10. Конструкция нуклеиновой кислоты по п. 8, отличающаяся тем, что указанная последовательность, обеспечивающая возможность коэкспрессии, представляет собой последовательность внутреннего промотора, внутреннего участка связывания рибосомы (IRES) или последовательность, кодирующую участок расщепления.

11. Вектор для трансдукции молекулы нуклеиновой кислоты, которая кодирует химерный белок согласно любому из пп. 1-5, в клетку, содержащий конструкцию нуклеиновой кислоты по любому из пп. 7-10.

12. Экспрессионный вектор, содержащий молекулу нуклеиновой кислоты по п. 6.

13. Вектор по п. 12, где указанный вектор дополнительно содержит представляющий интерес полинуклеотид, причём указанный представляющий интерес полинуклеотид кодирует химерный антигенный рецептор или T-клеточный рецептор так, что когда вектор используют для трансдукции клетки-мишени, клетка-мишень коэкспрессирует химерный белок по любому из пп. 1-5 и химерный антигенный рецептор или T-клеточный рецептор.

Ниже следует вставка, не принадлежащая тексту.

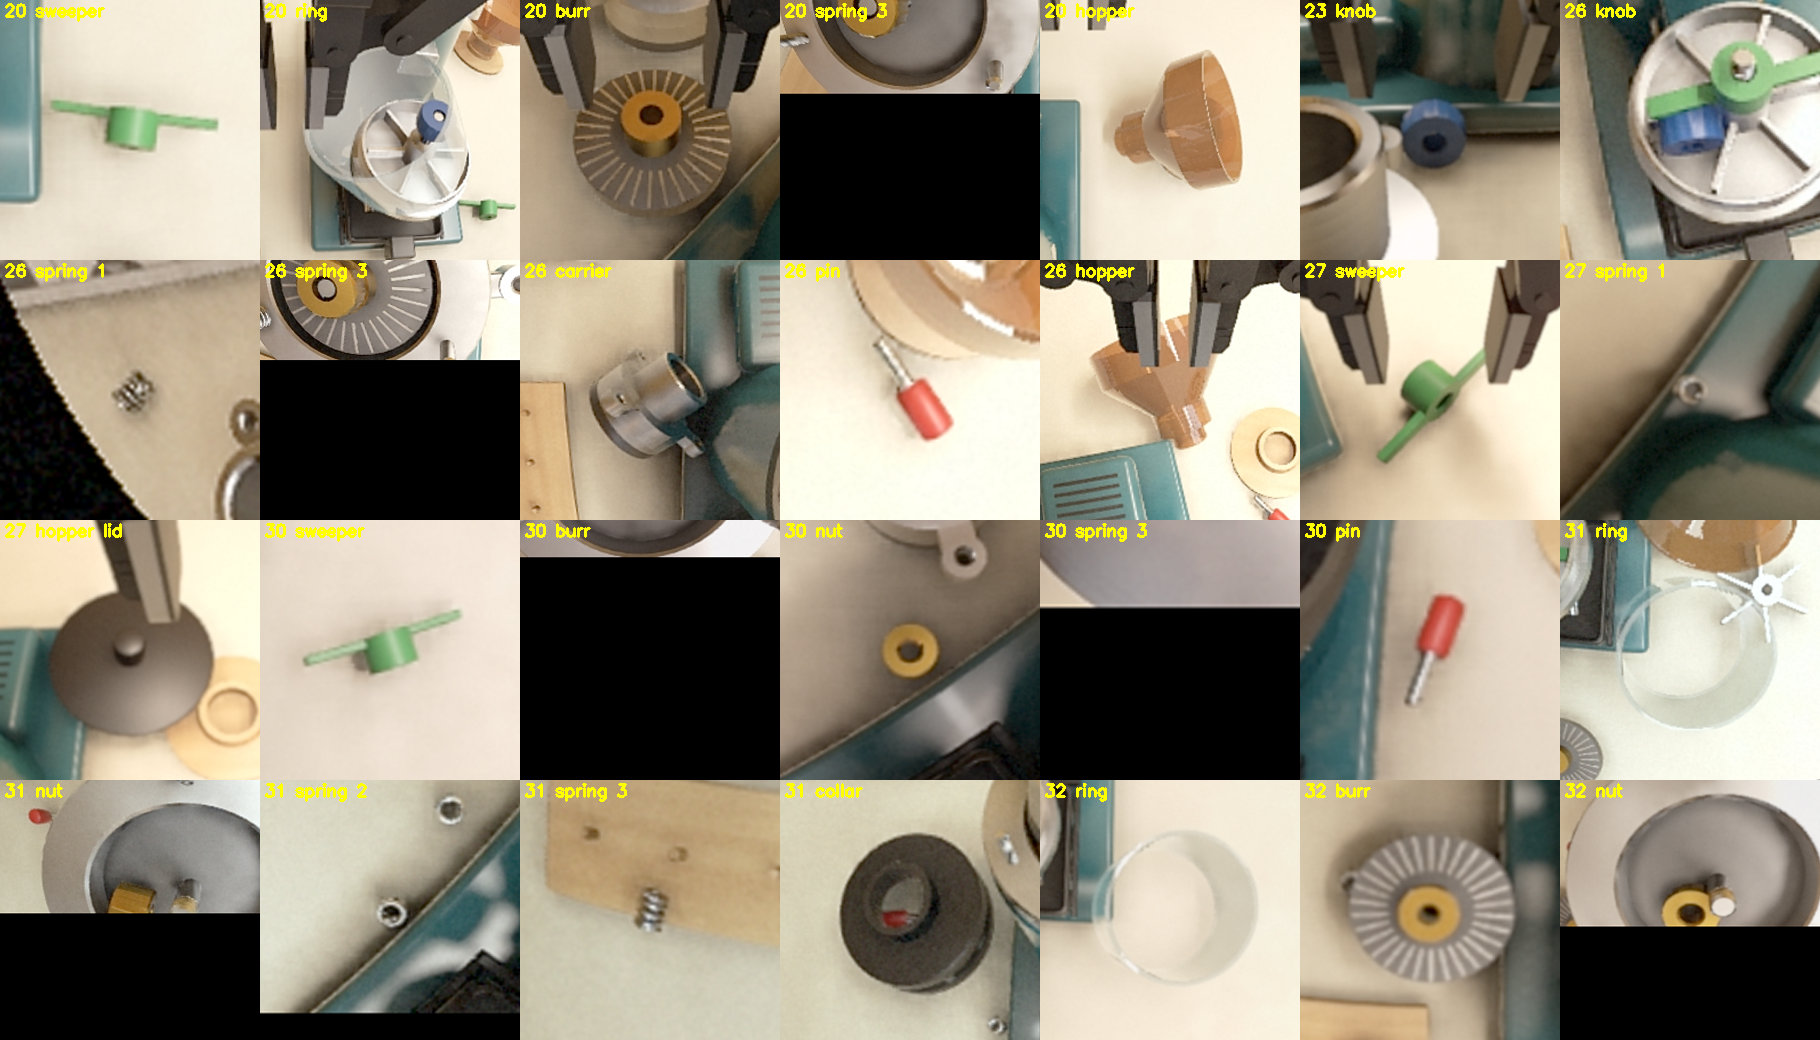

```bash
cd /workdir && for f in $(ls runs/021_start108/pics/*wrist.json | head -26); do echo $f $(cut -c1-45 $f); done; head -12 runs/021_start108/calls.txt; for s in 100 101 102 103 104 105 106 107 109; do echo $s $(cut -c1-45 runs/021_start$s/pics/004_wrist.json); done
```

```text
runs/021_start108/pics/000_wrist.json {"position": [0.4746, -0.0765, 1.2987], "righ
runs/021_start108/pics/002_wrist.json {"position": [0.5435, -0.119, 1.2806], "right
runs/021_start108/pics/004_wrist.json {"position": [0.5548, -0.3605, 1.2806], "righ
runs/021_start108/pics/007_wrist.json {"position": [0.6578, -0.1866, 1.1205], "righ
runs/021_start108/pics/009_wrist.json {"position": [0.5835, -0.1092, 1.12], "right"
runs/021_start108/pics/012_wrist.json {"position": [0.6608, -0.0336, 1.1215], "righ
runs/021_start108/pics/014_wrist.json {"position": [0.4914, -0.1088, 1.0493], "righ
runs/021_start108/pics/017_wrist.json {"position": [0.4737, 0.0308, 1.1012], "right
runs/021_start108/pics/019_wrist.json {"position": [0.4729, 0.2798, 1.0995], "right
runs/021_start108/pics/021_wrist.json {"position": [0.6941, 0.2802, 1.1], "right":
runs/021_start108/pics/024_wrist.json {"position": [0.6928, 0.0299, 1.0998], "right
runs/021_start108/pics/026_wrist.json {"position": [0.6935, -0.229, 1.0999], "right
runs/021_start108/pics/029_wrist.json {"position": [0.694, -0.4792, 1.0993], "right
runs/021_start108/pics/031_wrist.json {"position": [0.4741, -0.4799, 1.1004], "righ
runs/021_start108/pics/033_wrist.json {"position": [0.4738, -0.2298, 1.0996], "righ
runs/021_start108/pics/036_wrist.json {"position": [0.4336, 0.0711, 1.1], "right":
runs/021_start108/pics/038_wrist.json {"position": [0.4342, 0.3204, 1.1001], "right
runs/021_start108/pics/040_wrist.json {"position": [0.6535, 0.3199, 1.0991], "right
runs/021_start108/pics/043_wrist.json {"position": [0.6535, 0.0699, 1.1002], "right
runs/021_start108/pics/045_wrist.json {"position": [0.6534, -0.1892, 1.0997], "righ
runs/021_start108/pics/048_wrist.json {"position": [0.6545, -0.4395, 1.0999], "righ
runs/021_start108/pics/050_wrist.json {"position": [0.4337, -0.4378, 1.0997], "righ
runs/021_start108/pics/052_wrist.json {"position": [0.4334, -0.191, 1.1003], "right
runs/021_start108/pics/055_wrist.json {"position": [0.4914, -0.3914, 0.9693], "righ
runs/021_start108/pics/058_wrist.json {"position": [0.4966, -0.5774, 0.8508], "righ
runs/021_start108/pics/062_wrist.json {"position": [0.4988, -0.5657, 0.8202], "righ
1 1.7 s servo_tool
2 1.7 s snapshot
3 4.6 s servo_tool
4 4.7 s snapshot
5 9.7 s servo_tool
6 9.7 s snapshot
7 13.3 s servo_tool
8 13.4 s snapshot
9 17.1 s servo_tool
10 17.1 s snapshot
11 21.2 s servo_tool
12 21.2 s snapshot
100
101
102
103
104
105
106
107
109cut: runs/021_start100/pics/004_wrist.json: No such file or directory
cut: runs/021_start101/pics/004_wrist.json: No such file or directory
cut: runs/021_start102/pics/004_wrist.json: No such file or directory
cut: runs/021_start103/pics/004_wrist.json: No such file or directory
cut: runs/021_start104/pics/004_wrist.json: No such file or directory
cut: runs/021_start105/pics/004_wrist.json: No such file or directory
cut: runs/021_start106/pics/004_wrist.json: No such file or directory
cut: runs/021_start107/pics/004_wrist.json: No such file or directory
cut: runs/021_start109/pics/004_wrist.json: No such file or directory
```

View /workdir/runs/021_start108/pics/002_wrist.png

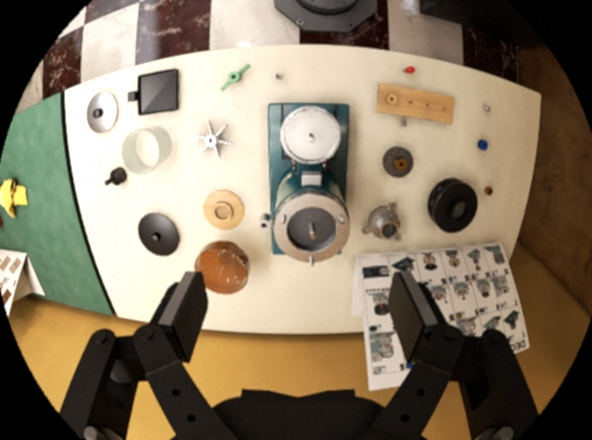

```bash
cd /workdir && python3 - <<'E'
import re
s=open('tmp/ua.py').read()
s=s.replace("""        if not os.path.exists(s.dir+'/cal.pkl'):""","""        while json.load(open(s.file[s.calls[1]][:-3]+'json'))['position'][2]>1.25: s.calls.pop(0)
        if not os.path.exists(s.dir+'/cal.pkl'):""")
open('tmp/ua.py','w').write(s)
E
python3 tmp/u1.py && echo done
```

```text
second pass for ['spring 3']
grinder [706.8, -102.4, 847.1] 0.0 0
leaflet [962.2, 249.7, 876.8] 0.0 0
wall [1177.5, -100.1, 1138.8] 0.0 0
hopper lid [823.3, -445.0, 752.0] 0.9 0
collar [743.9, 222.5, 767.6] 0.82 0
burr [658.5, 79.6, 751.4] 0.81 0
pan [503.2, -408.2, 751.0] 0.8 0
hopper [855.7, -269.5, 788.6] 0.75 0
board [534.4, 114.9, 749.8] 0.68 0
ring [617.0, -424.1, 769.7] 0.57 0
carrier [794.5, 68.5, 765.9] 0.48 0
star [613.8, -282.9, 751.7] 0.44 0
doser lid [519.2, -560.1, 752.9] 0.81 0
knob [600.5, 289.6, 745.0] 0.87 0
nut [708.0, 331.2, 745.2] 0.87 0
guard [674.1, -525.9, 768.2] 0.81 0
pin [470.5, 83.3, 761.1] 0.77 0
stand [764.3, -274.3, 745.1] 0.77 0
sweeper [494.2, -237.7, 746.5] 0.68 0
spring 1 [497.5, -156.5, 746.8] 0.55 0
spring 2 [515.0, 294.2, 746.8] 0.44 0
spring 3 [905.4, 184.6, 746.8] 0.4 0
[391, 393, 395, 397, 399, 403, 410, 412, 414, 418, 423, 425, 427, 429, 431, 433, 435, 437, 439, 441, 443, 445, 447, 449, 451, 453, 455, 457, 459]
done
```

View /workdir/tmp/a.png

14. Клетка млекопитающего для применения в клеточной терапии, экспрессирующая химерный белок по любому из пп. 1-5, при этом указанная клетка содержит конструкцию нуклеиновой кислоты по любому из пп. 7-10 или вектор по любому из пп. 11-13.

15. Клетка по п. 12, которая представляет собой гемопоэтическую стволовую клетку, лимфоцит или T-клетку.

16. Способ получения клетки по любому из пп. 14-15, включающий этап трансдукции или трансфекции клетки млекопитающего конструкцией нуклеиновой кислоты по любому из пп. 7-10 или вектором по любому из пп. 11-13.

17. Способ индукции апоптоза в клетке по любому из пп. 14, 15, включающий этап воздействия на указанную клетку химическим индуктором димеризации (CID), где CID представляет собой рапамицин или аналог рапамицина.

18. Способ профилактики или лечения заболевания у индивидуума, включающий этап введения указанному индивидууму клетки по любому из пп. 14 или 15.

19. Способ по п.18, включающий следующие этапы:

(i) трансдукции или трансфекции образца клеток, выделенных у индивидуума, вектором по любому из пп. 11-13, и

(ii) введения трансдуцированных/трансфицированных клеток указанному пациенту.

20. Способ по п. 19 для лечения рака.

21. Способ профилактики или лечения у индивидуума патологического иммунного ответа, вызванного введением указанному индивидууму клетки по любому из пп. 14, 15, включающий этап введения индивидууму рапамицина или аналога рапамицина.

22. Способ по п. 21, где патологический иммунный ответ выбран из следующей группы: реакция "трансплантат против хозяина"; направленная внеопухолевая токсичность; синдром активации иммунной системы и лимфопролиферативные нарушения.

23. Способ лечения заболевания у индивидуума по п. 18, который включает следующие этапы:

(i) введение указанному индивидууму клетки по любому из пп. 14 или 15;

(ii) мониторинг развития у указанного индивидуума патологического иммунного ответа; и

(iii) введение указанному индивидууму рапамицина или аналога рапамицина, если указанный индивидуум демонстрирует признаки развития или наличие развитого патологического иммунного ответа.

24. Применение клетки по любому из пп. 14 или 15 в трансплантации гемопоэтических стволовых клеток, инфузии лимфоцитов или адоптивном переносе клеток.

25. Применение рапамицина или аналога рапамицина в профилактике или лечении патологического иммунного ответа, вызванного введением индивидууму клетки по любому из пп. 14 или 15.

26. Вектор для трансдукции молекулы нуклеиновой кислоты, которая кодирует химерный белок по любому из пп. 1-5 в клетку, при этом указанный вектор содержит молекулу нуклеиновой кислоты по п. 6.